Ma le reazioni alla violenza sono tante e diverse tra di loro, perché il trauma a volte è troppo profondo. È il caso di Adriana Montes, oggi 33 anni, che è stata violentata nel 2008 da un altro soldato mentre era in missione in Iraq. Una volta tornata in USA ha iniziato a fare uso di droghe e alcool, fino ad essere sospesa dal servizio militare. Nei quattro anni successivi, la donna ha lottato contro la sua dipendenza, fino a che non ha realizzato che si stava lentamente suicidando a causa di quello che le era successo. “Mio figlio di due anni è la mia ragione di vita adesso”, dice Montes specificando che il suo percorso di riabilitazione ha problematiche psicologiche che lo stupro le ha causato.

Modariel Reid

L’ascolto però non è affatto scontato, specialmente in questo ambiente. E questo è ciò che emerge dalla storia di Modariel Reid, che ha prestato servizio per soli 18 mesi a causa della violenza sessuale subita durante il suo percorso di formazione. Nonostante le sue comandanti fossero due donne nere come lei, l’atteggiamento che le riservavano non le ha permesso di confrontarsi con loro e denunciare l’accaduto. Tutto questo l’ha portata vicina al suicidio e ha poi richiesto un’ospedalizzazione. Un clima generale di omertà e silenzio, che rende ancora più difficile ottenere i dati reali di quello che è un fenomeno endemico all’interno delle forze militari.

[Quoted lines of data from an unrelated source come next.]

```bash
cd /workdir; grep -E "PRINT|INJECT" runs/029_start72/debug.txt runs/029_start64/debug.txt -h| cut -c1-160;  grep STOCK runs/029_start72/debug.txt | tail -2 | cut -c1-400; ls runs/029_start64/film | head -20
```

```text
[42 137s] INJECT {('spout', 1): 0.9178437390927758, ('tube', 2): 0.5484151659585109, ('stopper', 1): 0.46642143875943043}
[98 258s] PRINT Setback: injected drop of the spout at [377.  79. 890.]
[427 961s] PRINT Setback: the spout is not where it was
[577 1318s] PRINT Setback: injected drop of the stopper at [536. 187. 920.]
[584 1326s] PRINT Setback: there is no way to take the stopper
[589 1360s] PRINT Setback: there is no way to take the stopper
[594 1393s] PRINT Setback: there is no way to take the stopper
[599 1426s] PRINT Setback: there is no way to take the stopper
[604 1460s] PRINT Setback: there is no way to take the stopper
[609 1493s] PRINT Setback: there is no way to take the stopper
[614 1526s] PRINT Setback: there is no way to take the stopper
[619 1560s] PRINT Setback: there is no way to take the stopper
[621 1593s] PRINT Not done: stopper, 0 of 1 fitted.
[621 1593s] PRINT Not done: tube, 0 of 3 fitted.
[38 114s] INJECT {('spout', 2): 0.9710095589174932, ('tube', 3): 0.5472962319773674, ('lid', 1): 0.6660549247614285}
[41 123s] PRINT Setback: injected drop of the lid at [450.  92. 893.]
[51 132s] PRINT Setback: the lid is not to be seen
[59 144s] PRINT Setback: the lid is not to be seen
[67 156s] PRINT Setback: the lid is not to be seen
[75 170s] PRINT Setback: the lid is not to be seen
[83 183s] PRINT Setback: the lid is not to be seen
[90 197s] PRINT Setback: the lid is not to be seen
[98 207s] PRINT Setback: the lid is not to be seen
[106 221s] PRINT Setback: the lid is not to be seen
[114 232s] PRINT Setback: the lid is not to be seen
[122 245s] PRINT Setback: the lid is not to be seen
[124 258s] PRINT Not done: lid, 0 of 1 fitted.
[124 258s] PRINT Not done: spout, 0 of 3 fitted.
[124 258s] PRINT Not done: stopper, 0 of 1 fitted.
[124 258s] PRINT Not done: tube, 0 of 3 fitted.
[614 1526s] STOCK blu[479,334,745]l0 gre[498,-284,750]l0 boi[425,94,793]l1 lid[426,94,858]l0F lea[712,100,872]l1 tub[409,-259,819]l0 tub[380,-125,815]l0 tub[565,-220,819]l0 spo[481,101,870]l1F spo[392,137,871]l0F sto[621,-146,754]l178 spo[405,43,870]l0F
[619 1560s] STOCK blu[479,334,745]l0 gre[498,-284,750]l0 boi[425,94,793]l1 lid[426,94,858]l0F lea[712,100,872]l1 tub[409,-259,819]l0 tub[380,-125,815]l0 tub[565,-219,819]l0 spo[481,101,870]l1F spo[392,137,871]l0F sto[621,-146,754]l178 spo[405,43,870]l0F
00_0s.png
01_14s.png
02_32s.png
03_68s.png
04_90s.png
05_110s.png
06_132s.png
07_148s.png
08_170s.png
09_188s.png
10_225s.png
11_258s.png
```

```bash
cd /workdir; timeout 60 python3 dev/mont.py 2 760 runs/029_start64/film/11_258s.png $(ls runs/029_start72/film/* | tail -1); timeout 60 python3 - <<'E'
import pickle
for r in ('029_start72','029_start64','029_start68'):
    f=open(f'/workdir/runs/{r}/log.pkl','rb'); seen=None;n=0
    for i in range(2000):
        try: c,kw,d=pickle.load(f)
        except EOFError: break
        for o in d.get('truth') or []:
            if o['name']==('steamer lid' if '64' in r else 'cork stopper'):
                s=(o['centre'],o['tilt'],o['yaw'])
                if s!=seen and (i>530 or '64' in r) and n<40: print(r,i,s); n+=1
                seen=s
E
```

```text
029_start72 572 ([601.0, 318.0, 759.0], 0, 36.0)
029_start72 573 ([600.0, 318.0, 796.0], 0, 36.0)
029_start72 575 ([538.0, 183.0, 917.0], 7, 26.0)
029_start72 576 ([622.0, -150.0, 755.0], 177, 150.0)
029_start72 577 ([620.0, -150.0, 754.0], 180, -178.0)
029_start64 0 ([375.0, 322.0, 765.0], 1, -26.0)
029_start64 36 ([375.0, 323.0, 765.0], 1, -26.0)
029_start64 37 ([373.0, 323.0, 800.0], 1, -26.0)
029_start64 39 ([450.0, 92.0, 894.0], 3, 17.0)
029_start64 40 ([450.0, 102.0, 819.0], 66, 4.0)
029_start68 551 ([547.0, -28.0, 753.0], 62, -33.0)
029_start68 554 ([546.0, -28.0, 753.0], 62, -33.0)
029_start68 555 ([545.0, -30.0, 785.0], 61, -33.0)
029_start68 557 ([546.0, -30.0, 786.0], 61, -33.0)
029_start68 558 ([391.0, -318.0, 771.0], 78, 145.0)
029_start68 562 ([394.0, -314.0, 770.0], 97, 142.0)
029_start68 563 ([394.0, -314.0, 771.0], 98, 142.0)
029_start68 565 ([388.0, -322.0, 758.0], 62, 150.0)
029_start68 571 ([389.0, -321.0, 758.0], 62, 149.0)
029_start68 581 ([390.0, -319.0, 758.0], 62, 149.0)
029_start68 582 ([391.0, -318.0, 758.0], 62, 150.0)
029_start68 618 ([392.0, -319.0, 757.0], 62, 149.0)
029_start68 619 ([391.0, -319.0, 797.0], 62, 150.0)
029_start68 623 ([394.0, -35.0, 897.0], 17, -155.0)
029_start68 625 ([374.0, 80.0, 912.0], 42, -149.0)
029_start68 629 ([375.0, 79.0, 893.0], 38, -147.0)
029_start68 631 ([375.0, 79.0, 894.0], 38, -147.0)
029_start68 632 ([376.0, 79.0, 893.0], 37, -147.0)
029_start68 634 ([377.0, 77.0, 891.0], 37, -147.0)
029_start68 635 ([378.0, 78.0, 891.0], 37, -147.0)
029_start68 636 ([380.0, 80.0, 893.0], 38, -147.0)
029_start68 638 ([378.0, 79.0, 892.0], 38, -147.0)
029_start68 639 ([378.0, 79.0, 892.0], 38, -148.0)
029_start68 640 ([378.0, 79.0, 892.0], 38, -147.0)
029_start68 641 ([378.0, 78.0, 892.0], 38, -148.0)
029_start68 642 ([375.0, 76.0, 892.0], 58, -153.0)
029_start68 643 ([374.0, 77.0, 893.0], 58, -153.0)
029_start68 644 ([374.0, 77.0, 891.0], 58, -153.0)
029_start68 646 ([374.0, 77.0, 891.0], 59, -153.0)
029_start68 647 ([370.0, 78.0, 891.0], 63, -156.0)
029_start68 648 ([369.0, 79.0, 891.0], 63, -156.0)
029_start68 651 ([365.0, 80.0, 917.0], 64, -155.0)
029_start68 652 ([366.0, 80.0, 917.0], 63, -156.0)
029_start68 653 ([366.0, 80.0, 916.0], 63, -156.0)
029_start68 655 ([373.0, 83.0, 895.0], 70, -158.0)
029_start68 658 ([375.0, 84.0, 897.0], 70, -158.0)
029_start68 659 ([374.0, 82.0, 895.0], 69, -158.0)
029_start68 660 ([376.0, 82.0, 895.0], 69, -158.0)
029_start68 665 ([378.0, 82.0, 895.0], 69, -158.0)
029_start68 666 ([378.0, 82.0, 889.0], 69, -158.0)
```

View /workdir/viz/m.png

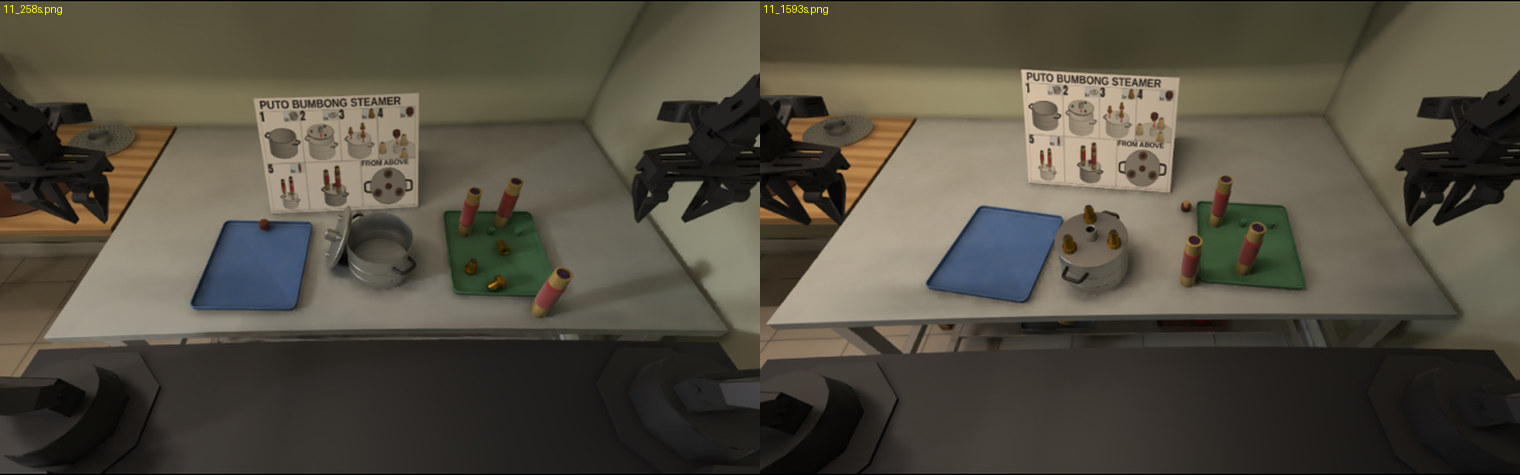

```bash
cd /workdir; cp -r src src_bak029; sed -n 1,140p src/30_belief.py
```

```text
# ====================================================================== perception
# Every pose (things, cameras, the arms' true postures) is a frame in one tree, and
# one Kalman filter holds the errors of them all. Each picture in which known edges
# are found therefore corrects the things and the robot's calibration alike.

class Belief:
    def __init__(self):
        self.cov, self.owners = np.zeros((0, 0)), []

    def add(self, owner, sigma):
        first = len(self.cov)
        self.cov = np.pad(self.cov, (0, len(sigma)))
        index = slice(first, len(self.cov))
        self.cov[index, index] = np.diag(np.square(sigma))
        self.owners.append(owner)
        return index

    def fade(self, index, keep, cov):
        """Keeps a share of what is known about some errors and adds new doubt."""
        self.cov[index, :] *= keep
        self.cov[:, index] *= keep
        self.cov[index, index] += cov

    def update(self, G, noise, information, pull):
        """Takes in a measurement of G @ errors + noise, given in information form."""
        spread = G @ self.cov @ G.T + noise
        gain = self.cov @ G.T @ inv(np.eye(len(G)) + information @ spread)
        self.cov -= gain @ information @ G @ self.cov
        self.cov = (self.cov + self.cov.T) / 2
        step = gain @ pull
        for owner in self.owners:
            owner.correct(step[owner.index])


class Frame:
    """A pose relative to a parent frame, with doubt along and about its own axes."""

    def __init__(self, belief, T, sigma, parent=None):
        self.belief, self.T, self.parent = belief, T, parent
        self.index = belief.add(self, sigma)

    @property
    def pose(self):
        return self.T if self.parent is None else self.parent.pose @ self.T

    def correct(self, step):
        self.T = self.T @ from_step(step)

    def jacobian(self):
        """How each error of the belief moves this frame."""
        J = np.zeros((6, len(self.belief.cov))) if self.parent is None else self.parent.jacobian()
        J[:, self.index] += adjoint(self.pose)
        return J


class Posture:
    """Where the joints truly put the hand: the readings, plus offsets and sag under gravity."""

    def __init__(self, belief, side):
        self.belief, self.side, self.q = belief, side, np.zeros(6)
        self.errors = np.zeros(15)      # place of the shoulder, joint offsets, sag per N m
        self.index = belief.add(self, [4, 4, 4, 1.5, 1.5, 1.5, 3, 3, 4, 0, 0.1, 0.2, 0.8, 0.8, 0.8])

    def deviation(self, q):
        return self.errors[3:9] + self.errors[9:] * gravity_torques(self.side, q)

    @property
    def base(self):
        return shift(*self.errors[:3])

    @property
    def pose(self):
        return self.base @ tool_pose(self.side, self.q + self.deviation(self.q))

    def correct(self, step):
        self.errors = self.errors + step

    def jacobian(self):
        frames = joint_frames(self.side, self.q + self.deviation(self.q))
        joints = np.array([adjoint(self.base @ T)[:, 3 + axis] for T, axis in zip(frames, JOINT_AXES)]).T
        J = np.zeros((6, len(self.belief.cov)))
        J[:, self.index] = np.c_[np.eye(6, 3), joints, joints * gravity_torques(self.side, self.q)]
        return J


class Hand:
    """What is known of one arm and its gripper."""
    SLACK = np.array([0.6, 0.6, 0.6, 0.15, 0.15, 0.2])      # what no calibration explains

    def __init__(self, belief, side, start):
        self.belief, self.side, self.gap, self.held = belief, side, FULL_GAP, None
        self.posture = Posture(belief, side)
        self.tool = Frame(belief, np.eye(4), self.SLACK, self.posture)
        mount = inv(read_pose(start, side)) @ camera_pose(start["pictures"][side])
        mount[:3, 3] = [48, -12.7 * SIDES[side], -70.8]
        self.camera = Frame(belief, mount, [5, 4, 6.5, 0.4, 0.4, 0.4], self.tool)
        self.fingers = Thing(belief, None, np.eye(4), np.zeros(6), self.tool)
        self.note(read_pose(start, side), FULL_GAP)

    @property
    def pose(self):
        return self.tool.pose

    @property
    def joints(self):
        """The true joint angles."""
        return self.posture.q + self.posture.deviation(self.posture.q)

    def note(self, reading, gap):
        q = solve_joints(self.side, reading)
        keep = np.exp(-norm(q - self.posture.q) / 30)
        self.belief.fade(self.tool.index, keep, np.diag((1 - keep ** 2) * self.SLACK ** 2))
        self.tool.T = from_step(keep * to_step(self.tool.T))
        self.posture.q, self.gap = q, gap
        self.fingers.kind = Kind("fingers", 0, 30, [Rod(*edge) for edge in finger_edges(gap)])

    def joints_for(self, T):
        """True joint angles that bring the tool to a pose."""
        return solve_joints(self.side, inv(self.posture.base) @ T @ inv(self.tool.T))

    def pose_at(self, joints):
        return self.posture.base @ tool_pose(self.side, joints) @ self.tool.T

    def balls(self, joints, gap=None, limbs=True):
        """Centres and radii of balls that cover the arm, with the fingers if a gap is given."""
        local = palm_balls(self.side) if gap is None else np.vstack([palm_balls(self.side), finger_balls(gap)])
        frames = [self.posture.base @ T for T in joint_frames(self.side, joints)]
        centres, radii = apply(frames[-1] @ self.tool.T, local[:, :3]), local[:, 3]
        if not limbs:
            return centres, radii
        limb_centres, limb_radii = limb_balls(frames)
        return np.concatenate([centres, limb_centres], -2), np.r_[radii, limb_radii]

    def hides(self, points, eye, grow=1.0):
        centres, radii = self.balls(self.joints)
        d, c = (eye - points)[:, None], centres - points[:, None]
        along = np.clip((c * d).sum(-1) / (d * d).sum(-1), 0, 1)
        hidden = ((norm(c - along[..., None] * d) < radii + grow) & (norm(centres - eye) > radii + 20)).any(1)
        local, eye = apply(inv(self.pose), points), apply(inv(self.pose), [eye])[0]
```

Almeno il 25% delle soldate è stato violentato, mentre più dell’80% è stato molestato sessualmente. Dati a cui si aggiunge un aumento del 40% delle violenze contro le donne nell’ambiente militare dal 2016 al 2018, di cui il 59% subito da parte di un soldato di rango superiore e il 24% dai propri comandanti

La problematica del silenzio è altissima in termini di percentuali, con il 71% delle vittime che non denunciano gli accaduti, per paura di essere degradate, minacciate o di essere addirittura in pericolo di vita. E non solo, ma i dati ancora più sconvolgenti provengono dalle recidive: il 64% delle vittime subisce nuovamente violenza, con un 66% di casi in cui il nuovo offender si trova nella cerchia di comandanti a cui sono state denunciate le precedenti violenze.